HISTORICO DE OCUPAÇAO DO MUNICIPIO DE VITORIA - ES E O EFEITO DO USO DO SOLO, ATRAVES DA ANALISE CRITICA SOBRE OS PLANOS DIRETORES URBANOS

Resumo

Cada vez mais, eventos climáticos extremos vêm causando diversos impactos sociais e ambientais. Alagamentos, inundações e deslizamentos colocam a população em risco, muitas vezes causando desastres. No Brasil, no ano de 2011, morreram cerca de 890 pessoas por desastres naturais provocados por eventos extremos. No Espírito Santo, estima-se que 320.862 pessoas (aproximadamente 8% da população) morem em áreas de risco de alagamento ou deslizamento. Para conter essa ocupação desordenada, é preciso definir e controlar o uso e ocupação do solo. Essa organização é função dos Planos Diretores Urbanos (PDUs), que norteiam o uso do solo, garantindo melhores condições de vida aos munícipes, inclusive os ocupantes de áreas de risco.

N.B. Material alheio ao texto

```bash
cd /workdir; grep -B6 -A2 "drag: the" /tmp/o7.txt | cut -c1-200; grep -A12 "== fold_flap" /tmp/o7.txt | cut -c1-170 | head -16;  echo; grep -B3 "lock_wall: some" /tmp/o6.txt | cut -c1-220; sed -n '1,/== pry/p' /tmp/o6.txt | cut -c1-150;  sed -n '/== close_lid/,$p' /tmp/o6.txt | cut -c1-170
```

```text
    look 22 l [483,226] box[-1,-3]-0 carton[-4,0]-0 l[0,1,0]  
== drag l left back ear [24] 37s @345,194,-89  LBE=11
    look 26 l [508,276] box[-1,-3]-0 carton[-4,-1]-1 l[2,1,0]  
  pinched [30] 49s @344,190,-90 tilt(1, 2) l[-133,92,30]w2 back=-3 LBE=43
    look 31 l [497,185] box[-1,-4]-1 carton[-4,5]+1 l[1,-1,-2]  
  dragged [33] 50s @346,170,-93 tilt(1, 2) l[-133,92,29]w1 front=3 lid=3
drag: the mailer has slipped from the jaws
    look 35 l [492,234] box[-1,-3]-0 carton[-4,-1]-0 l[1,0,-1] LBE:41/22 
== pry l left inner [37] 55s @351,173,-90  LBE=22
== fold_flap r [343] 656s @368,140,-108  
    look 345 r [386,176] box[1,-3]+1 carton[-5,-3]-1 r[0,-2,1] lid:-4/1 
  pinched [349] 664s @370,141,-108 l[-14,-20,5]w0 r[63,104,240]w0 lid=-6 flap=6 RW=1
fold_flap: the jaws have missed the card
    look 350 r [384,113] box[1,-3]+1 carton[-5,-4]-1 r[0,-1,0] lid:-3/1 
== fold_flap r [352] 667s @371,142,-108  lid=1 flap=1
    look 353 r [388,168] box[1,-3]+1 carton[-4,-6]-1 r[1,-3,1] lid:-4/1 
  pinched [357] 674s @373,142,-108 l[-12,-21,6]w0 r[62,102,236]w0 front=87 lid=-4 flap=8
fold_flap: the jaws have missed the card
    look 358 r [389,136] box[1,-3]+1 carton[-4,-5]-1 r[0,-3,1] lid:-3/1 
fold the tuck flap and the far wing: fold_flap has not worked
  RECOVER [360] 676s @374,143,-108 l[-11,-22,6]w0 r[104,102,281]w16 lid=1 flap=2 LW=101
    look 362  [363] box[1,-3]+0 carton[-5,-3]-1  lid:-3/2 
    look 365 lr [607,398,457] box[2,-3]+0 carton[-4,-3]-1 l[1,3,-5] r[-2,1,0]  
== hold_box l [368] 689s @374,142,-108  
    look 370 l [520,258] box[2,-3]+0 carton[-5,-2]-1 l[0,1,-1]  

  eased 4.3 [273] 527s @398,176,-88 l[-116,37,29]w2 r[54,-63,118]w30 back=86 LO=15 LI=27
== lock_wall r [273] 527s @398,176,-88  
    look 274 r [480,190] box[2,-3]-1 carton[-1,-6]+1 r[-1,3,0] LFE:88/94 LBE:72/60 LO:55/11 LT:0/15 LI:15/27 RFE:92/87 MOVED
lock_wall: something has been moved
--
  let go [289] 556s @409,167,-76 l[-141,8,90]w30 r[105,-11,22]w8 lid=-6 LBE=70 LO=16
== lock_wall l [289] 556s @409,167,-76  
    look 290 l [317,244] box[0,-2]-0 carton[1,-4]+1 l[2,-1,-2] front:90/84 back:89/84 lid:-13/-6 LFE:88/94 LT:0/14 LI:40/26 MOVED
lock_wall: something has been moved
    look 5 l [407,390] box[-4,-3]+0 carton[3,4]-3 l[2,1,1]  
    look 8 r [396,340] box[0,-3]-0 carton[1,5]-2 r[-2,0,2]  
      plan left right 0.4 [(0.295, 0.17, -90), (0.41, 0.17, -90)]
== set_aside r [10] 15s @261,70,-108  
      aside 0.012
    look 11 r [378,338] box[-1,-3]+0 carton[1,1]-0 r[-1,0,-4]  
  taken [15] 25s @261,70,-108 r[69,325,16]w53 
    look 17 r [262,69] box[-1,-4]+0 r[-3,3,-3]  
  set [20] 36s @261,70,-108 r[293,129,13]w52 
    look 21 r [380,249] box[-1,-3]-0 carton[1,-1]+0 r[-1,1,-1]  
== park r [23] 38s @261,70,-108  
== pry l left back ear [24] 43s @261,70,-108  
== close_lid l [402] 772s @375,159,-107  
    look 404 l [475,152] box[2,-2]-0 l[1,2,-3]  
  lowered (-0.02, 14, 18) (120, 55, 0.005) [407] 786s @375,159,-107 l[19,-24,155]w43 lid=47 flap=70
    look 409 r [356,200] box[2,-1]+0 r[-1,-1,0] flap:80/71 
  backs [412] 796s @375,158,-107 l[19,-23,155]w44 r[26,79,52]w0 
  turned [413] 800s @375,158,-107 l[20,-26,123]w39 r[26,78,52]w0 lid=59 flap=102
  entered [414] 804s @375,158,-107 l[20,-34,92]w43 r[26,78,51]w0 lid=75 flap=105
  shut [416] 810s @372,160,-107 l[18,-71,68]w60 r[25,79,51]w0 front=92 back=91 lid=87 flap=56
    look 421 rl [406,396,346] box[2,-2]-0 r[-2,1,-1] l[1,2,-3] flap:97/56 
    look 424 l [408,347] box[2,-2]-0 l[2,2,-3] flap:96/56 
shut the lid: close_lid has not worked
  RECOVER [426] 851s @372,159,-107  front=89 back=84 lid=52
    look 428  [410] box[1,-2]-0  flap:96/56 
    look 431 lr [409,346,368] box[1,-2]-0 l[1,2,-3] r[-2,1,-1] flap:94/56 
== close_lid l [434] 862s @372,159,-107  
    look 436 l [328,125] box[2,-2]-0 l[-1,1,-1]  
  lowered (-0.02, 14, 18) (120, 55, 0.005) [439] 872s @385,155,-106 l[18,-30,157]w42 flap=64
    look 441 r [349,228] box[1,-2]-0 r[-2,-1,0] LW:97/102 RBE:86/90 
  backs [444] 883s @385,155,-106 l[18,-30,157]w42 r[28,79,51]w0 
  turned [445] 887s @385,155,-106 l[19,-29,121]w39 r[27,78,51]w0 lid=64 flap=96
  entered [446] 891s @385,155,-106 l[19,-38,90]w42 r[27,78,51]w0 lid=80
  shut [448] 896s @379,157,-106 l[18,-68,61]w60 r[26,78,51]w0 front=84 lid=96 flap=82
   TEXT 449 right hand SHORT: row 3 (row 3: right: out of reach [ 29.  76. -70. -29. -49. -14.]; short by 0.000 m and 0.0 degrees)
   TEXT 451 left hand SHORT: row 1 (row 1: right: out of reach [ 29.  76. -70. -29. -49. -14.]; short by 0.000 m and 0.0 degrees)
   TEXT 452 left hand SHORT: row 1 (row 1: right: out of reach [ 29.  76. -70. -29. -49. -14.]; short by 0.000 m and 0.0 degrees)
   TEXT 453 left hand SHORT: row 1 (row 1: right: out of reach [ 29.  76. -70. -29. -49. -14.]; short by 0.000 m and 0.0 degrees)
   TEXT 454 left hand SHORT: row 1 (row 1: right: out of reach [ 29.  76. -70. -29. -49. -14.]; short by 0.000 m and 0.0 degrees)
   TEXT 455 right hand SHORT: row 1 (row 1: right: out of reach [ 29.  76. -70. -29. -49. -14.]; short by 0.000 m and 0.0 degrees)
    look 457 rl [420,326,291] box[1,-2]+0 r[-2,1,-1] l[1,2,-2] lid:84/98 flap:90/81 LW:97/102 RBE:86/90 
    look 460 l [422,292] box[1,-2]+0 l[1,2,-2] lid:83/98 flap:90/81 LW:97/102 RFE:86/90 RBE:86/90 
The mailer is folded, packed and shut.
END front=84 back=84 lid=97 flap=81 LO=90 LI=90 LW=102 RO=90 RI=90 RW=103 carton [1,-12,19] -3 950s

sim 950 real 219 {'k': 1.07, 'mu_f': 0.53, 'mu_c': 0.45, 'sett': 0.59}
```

O presente trabalho analisará os PDUs do município de Vitória – ES, objetivando correlacionar o histórico de ocupação do município e o efeito sobre o uso do solo. Para isso, realizou-se um levantamento dos PDUs já publicados pelo município, analisando-os à luz dos incisos II e IV da Lei Federal nº 10.257, de 10 de julho de 2001 (Estatuto das Cidades), que tratam de ações voltadas para mapeamento de áreas de risco e mitigação de desastres. O município possui quatro normas publicadas. As duas primeiras, de 1984 e 1994, não tinham diretrizes claras sobre os itens aqui estudados. Posteriormente, com criação do Estatuto das Cidades, houve a publicação de nova norma em consonância com o mesmo, em 2006, e o mais atual, publicado em 2018.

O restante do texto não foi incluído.